Le mois de mai, c’était ma hantise, enfant. Mon anniversaire approchait. Un moment atroce. Quelquefois ce moment passait presque inaperçu et j’étais soulagé. Celui de mes douze ans fut le plus cocasse de tous. À douze ans, j’étais si mal au collège que mon copain Patrick Drécourt décida d’intervenir. C’est au même moment que j’ai senti qu’avec ma petite voisine, pour la première fois, j’avais une amie. Mais je ne savais pas, pour Catherine, je ne savais pas quoi faire. À force de m’entendre dire que je ne serai jamais un homme, je ne savais plus ce dont je rêvais avec ma voisine, Catherine. Je voulais apprendre un peu d’abord pour la grande affaire du sexuel. Savoir où j’en étais, ce que j’étais. Douze ans, et tant de frissons déjà, tant de craintes à ce propos aussi. Je voulais surtout ne pas être manche avec elle, comme disait mon père. Je ne savais pas quoi faire. Je ne sais jamais quoi faire dans la vie normale pour résoudre un problème ou un autre. L’idée qu’une chose comme le sexe peut être tout et son contraire, je le devinais quand même. Et ce fut le pitoyable épisode de la cabane.

 

Patrick, il avait ses habitudes. À treize ans, il était grand, beau et dégrossi contrairement à moi, Mancilla dit la tâche. C'est comme ça que le professeur de français de sixième, Monsieur Faboulard, m'appelait. Il apprenait l'espagnol tout seul avec la méthode Assimil. Il en était très fier. Il avait appris l'anglais aussi. À sa façon. Il avait sa formule qu'il écrivait avec gourmandise au tableau, son moyen mnémotechnique infaillible pour employer shall quand on veut poser une question élégante en anglais à la première personne du singulier et du pluriel : Il faut mettre un châle sur les genoux. On l'entendait et on la lisait celle-là. Tous les jours, il nous sortait sa formule que nous ne comprenions pas.

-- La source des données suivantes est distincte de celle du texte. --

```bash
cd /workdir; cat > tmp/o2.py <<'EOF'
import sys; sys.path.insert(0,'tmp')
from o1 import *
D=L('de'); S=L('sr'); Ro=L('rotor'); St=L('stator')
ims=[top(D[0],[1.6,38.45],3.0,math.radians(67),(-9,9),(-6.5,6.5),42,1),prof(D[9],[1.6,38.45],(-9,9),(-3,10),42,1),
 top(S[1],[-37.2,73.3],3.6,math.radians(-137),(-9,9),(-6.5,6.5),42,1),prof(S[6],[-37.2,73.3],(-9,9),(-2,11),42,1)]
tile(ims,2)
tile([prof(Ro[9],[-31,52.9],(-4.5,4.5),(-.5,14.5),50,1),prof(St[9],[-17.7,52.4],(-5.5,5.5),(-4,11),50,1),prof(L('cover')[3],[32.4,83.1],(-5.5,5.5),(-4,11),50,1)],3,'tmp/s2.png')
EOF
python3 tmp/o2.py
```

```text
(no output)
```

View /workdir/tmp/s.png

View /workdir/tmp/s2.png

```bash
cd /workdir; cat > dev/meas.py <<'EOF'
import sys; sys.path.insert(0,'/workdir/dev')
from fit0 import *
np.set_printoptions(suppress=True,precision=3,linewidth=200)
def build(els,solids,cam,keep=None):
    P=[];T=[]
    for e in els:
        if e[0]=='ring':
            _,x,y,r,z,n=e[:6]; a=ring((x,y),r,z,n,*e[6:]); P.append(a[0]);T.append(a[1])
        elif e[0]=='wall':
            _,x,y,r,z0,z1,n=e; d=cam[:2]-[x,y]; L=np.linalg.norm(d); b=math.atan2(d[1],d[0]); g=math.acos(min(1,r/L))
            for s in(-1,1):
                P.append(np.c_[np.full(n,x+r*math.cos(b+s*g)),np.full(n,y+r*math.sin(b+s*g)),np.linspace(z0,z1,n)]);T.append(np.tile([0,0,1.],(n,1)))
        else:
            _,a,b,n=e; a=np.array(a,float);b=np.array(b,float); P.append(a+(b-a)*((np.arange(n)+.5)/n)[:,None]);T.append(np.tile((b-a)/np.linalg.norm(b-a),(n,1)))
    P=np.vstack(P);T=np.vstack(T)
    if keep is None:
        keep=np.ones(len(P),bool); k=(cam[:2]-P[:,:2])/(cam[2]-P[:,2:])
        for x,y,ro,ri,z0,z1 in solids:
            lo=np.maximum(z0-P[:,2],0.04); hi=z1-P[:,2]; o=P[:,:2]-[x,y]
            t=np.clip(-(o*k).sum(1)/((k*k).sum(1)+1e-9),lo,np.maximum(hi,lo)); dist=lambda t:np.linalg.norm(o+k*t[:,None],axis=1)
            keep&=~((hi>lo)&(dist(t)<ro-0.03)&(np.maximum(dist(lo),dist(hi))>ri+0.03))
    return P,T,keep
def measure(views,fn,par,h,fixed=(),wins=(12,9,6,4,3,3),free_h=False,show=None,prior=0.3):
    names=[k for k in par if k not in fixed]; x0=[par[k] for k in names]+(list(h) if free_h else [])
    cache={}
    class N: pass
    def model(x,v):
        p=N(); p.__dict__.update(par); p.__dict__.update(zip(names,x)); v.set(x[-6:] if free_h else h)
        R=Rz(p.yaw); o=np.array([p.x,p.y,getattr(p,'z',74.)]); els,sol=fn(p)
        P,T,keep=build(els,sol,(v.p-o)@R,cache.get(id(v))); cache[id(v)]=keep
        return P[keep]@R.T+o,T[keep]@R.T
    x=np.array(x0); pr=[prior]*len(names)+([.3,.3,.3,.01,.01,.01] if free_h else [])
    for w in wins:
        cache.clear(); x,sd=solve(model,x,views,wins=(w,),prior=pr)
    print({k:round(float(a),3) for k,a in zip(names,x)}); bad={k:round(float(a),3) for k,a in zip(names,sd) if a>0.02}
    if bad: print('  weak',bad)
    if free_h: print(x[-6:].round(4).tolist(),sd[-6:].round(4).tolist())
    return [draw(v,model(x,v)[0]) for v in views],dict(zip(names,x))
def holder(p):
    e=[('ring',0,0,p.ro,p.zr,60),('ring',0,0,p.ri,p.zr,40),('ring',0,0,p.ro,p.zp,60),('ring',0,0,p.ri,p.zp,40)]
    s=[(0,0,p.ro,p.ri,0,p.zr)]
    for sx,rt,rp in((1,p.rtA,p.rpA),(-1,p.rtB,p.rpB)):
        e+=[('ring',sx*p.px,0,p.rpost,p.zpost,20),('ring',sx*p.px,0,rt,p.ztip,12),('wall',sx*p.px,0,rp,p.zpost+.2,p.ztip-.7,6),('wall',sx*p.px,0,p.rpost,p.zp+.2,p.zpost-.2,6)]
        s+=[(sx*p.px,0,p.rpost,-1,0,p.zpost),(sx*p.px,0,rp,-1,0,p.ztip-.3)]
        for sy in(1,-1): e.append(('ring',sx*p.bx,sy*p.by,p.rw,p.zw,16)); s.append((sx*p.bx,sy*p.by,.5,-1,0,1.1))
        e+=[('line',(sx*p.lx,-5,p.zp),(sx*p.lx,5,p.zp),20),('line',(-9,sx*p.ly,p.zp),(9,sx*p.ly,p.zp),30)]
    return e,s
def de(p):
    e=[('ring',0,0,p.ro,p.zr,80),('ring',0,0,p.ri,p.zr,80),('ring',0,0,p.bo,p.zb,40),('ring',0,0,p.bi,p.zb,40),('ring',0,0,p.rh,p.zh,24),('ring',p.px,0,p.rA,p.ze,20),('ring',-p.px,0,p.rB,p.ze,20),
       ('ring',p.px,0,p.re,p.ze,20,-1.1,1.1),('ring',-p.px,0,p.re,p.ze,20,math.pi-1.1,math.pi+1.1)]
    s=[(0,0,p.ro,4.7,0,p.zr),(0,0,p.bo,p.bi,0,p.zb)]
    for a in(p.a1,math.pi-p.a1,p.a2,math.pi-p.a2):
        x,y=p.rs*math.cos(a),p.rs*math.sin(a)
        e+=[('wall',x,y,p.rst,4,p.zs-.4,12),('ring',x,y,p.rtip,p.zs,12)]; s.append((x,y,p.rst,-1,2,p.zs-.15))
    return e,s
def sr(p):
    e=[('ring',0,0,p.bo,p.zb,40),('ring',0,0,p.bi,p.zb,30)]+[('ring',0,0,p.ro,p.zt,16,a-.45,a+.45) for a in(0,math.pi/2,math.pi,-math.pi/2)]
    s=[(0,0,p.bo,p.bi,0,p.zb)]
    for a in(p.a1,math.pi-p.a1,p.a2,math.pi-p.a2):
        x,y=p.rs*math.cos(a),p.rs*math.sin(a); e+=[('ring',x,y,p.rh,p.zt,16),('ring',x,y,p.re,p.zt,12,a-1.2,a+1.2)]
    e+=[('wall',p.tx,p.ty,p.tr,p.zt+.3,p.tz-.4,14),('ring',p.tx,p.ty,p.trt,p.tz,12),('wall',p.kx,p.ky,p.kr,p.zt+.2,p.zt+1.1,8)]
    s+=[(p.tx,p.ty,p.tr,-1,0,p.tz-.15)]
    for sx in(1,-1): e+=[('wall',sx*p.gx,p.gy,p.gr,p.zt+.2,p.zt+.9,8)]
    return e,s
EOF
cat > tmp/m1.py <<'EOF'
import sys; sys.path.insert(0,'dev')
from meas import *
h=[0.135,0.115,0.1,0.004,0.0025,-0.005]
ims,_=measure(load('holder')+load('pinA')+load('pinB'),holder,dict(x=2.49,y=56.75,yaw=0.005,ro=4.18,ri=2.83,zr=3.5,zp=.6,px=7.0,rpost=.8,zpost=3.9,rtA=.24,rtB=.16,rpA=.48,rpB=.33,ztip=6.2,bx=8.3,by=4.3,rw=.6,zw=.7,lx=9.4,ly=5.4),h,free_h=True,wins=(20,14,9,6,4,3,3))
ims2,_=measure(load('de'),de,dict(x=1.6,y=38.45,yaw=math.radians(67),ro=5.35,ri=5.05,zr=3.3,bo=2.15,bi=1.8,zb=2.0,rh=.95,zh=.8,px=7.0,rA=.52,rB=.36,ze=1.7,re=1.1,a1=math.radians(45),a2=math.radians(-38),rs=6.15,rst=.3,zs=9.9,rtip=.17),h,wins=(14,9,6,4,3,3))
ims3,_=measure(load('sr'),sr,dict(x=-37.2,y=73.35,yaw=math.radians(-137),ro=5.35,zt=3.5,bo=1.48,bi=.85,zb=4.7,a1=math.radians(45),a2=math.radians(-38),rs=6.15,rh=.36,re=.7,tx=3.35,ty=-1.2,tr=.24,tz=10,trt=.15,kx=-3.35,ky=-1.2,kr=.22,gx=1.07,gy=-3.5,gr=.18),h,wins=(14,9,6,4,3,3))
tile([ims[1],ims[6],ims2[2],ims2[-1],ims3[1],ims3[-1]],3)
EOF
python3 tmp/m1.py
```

Il était si fier de sa personne qu'il ne voyait pas grand-chose de ce qu'il se passait autour de lui, Monsieur Faboulard. Ni les tricheries ni les chagrins. Rien. Il passait son temps à se raconter. C'est ça aussi, les hommes. Il m'avait trouvé ce surnom en traduisant mon nom en espagnol. Mancilla dit la tâche. On ne pouvait guère trouver mieux adapté pour moi.

 

Patrick, très protecteur avec la tâche qui lui faisait ses devoirs ou le laissait regarder les bonnes réponses en classe, décida de la chose un jeudi après-midi. On se donna rendez-vous à Thun, à la gare. J’aimais tant la petite gare de Thun, avec ses coquelicots sur les talus, le parfum entêtant des fleurs des champs, son air de liberté à cette petite gare quand je regardais les rails et le petit pont où la lumière du jour disparaissait comme j’aurais aimé disparaître moi-même. Avec Patrick, on allait souvent se perdre du côté du château de Madame de Condorcet. On grimpait sur la grille du parc, je lui faisais des récits improbables d’évènements passés au château, de fêtes galantes, d’érotiques jeux organisés dans les jardins, je ne savais même pas de quoi je parlais, lui peut-être s’en faisait-il une idée précise, moi j’inventais avec le plaisir du conteur qui voit l’effet de son imagination sur son public, avec les émois incompréhensibles que la simple vue d’un bout de sein me donnait et je cherchais, mot après mot, à en décrire les joies avec un tel enthousiasme que je croyais moi-même connaître ces plaisirs depuis longtemps. Il était bon public, comme François. À lui, les histoires de fesses, à François, les contes pour enfants. Un conteur, ça ne doit pas se tromper de public, c’est un métier quand même ! J’étais au point. Tout en gueule. Rien de solide.